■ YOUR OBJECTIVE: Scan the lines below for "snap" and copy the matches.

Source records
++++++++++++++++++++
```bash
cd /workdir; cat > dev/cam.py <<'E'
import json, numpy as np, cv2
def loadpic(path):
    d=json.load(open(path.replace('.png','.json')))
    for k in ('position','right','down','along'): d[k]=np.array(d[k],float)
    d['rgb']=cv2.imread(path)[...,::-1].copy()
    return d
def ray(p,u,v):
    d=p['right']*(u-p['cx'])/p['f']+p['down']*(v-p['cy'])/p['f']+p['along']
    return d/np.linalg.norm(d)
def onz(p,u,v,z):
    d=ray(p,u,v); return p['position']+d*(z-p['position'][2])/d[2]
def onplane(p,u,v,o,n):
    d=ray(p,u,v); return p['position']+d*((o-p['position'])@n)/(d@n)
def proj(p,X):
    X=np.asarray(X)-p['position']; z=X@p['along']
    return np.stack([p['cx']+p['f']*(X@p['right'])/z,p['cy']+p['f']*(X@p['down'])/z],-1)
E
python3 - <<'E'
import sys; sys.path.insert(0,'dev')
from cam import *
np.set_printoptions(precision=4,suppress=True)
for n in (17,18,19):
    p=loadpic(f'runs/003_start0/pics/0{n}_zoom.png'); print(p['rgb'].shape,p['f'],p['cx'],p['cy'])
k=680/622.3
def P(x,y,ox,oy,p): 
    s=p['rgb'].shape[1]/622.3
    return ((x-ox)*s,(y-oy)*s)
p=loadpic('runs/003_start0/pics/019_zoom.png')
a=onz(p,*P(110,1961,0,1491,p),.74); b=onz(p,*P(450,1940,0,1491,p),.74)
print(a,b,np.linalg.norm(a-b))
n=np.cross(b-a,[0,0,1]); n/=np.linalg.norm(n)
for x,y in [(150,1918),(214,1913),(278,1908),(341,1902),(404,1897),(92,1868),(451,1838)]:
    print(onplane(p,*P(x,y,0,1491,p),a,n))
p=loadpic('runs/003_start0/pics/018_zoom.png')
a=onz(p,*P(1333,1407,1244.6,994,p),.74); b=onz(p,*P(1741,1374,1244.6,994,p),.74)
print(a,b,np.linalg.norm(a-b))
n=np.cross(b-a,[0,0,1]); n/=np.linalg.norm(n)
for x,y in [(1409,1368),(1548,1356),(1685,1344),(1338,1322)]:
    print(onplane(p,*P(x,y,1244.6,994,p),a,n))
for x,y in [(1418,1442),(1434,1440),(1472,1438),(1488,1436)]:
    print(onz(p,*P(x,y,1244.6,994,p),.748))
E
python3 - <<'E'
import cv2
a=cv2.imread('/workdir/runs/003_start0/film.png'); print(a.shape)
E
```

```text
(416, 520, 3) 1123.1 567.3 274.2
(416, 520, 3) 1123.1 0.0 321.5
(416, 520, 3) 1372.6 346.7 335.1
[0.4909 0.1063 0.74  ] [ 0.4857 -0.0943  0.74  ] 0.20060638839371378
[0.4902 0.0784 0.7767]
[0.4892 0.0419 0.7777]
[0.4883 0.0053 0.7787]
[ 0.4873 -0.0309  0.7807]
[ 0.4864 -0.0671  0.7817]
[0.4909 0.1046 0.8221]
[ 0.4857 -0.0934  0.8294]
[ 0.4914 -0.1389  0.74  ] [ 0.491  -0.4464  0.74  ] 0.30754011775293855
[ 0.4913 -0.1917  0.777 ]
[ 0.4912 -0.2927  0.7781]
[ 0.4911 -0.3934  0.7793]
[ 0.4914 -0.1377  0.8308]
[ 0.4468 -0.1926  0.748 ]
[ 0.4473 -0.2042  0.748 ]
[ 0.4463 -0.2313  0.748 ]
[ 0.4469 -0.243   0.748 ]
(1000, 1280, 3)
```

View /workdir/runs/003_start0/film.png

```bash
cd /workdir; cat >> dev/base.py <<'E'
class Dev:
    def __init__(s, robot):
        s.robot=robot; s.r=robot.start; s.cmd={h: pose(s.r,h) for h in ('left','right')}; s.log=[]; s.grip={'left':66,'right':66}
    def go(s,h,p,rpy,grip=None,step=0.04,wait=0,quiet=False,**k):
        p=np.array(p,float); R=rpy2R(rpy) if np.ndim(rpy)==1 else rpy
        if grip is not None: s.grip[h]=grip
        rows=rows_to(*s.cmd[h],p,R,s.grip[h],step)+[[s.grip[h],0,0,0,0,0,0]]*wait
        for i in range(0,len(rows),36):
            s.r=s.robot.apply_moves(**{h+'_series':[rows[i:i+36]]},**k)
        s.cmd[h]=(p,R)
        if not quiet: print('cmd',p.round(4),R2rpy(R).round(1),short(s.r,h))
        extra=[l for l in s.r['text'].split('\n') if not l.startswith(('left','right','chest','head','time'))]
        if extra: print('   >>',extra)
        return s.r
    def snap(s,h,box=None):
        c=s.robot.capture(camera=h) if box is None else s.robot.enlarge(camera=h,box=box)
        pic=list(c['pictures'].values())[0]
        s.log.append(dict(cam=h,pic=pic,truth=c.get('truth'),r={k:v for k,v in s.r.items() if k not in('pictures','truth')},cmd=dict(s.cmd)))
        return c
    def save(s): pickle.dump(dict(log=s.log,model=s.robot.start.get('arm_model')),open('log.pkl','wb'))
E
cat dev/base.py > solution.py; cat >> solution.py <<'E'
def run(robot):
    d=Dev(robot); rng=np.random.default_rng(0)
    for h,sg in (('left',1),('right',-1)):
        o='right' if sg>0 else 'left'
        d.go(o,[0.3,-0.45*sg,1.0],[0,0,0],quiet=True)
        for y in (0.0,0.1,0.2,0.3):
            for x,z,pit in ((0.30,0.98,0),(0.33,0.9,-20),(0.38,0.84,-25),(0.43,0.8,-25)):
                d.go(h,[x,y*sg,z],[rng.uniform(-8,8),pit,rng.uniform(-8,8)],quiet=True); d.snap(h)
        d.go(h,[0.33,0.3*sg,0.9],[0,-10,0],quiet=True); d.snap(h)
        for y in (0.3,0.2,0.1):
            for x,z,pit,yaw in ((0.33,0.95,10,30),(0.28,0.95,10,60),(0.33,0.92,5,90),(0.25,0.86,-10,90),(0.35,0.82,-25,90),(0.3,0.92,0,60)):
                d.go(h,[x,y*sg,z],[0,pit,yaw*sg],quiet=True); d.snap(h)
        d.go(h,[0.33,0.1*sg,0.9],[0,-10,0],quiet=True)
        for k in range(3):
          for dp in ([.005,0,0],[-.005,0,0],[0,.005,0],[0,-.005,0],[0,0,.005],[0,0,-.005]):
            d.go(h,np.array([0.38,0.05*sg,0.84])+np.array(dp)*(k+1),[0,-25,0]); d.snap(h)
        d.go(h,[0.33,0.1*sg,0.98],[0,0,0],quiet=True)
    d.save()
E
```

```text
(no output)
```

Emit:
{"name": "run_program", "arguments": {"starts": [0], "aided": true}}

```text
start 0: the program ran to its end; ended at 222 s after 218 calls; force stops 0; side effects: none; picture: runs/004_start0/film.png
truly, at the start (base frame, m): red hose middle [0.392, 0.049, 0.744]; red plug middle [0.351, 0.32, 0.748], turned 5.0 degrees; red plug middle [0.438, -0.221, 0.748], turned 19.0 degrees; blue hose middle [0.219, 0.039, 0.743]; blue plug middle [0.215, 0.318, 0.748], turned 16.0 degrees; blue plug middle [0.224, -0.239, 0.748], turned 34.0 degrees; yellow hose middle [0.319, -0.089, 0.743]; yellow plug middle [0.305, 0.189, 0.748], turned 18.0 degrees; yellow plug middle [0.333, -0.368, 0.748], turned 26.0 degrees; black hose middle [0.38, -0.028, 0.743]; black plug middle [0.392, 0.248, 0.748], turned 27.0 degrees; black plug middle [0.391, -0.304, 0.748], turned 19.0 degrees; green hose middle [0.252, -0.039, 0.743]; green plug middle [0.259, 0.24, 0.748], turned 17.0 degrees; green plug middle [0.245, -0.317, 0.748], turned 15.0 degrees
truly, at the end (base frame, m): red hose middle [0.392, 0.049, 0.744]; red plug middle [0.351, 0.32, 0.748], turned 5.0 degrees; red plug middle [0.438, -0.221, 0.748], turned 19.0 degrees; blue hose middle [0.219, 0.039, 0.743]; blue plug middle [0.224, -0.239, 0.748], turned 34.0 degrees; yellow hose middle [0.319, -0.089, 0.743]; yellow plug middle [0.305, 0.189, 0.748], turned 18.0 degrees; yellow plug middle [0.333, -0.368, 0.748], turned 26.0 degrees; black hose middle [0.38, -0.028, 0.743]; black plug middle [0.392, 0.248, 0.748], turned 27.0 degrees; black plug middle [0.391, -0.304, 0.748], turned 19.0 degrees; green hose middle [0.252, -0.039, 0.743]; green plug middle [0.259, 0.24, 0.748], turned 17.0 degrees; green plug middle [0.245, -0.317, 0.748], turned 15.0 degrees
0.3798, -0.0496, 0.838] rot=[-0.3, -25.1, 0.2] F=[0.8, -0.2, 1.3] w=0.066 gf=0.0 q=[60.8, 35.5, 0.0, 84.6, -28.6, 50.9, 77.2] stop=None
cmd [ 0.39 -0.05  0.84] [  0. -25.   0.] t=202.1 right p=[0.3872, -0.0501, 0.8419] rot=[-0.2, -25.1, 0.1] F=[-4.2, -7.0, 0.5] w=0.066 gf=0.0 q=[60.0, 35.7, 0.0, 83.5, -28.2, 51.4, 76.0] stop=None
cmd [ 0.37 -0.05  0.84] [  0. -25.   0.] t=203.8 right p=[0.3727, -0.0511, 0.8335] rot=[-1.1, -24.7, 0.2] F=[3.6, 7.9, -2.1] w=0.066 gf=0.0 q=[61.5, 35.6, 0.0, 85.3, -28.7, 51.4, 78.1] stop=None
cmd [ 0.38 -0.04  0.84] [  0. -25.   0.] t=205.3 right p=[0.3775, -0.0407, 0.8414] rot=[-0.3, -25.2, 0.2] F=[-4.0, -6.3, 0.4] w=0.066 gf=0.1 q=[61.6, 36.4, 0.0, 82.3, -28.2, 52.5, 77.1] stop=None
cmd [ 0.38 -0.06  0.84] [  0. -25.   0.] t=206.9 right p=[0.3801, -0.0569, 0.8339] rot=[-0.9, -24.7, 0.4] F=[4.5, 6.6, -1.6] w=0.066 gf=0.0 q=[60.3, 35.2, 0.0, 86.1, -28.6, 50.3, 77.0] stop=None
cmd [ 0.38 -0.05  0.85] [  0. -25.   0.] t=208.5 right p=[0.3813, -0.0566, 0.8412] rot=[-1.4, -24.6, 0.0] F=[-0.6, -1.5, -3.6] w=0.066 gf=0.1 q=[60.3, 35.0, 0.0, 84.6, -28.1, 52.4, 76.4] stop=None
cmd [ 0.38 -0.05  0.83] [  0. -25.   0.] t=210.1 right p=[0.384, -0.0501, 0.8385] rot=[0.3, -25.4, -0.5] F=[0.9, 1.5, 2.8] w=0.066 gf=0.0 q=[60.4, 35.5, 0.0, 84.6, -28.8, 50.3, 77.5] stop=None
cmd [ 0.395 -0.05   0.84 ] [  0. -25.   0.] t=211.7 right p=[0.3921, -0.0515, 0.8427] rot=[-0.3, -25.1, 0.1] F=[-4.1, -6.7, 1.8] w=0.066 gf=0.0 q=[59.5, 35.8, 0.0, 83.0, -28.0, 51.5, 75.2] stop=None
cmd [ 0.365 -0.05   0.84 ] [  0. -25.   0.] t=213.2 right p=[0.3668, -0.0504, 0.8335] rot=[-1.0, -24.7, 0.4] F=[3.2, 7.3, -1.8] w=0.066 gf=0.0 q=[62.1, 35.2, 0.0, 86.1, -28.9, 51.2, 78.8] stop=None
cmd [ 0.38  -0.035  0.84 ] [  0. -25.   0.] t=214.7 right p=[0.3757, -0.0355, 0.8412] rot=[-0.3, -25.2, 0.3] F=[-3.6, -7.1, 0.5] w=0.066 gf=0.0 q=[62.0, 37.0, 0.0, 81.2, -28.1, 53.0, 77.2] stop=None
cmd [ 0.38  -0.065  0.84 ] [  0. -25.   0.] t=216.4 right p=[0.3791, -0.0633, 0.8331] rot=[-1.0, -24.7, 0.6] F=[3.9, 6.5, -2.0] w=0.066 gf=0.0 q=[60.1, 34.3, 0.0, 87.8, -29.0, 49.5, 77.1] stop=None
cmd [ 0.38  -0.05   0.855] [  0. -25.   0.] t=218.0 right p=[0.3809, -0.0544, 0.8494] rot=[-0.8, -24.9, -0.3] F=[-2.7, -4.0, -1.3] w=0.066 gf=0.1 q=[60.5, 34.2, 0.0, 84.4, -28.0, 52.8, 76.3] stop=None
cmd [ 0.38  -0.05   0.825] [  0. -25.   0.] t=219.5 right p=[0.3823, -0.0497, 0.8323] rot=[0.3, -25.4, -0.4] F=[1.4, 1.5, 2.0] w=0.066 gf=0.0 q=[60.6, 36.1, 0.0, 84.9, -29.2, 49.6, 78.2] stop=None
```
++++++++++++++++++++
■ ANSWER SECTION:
    def snap(s,h,box=None):
                d.go(h,[x,y*sg,z],[rng.uniform(-8,8),pit,rng.uniform(-8,8)],quiet=True); d.snap(h)
        d.go(h,[0.33,0.3*sg,0.9],[0,-10,0],quiet=True); d.snap(h)
                d.go(h,[x,y*sg,z],[0,pit,yaw*sg],quiet=True); d.snap(h)
            d.go(h,np.array([0.38,0.05*sg,0.84])+np.array(dp)*(k+1),[0,-25,0]); d.snap(h)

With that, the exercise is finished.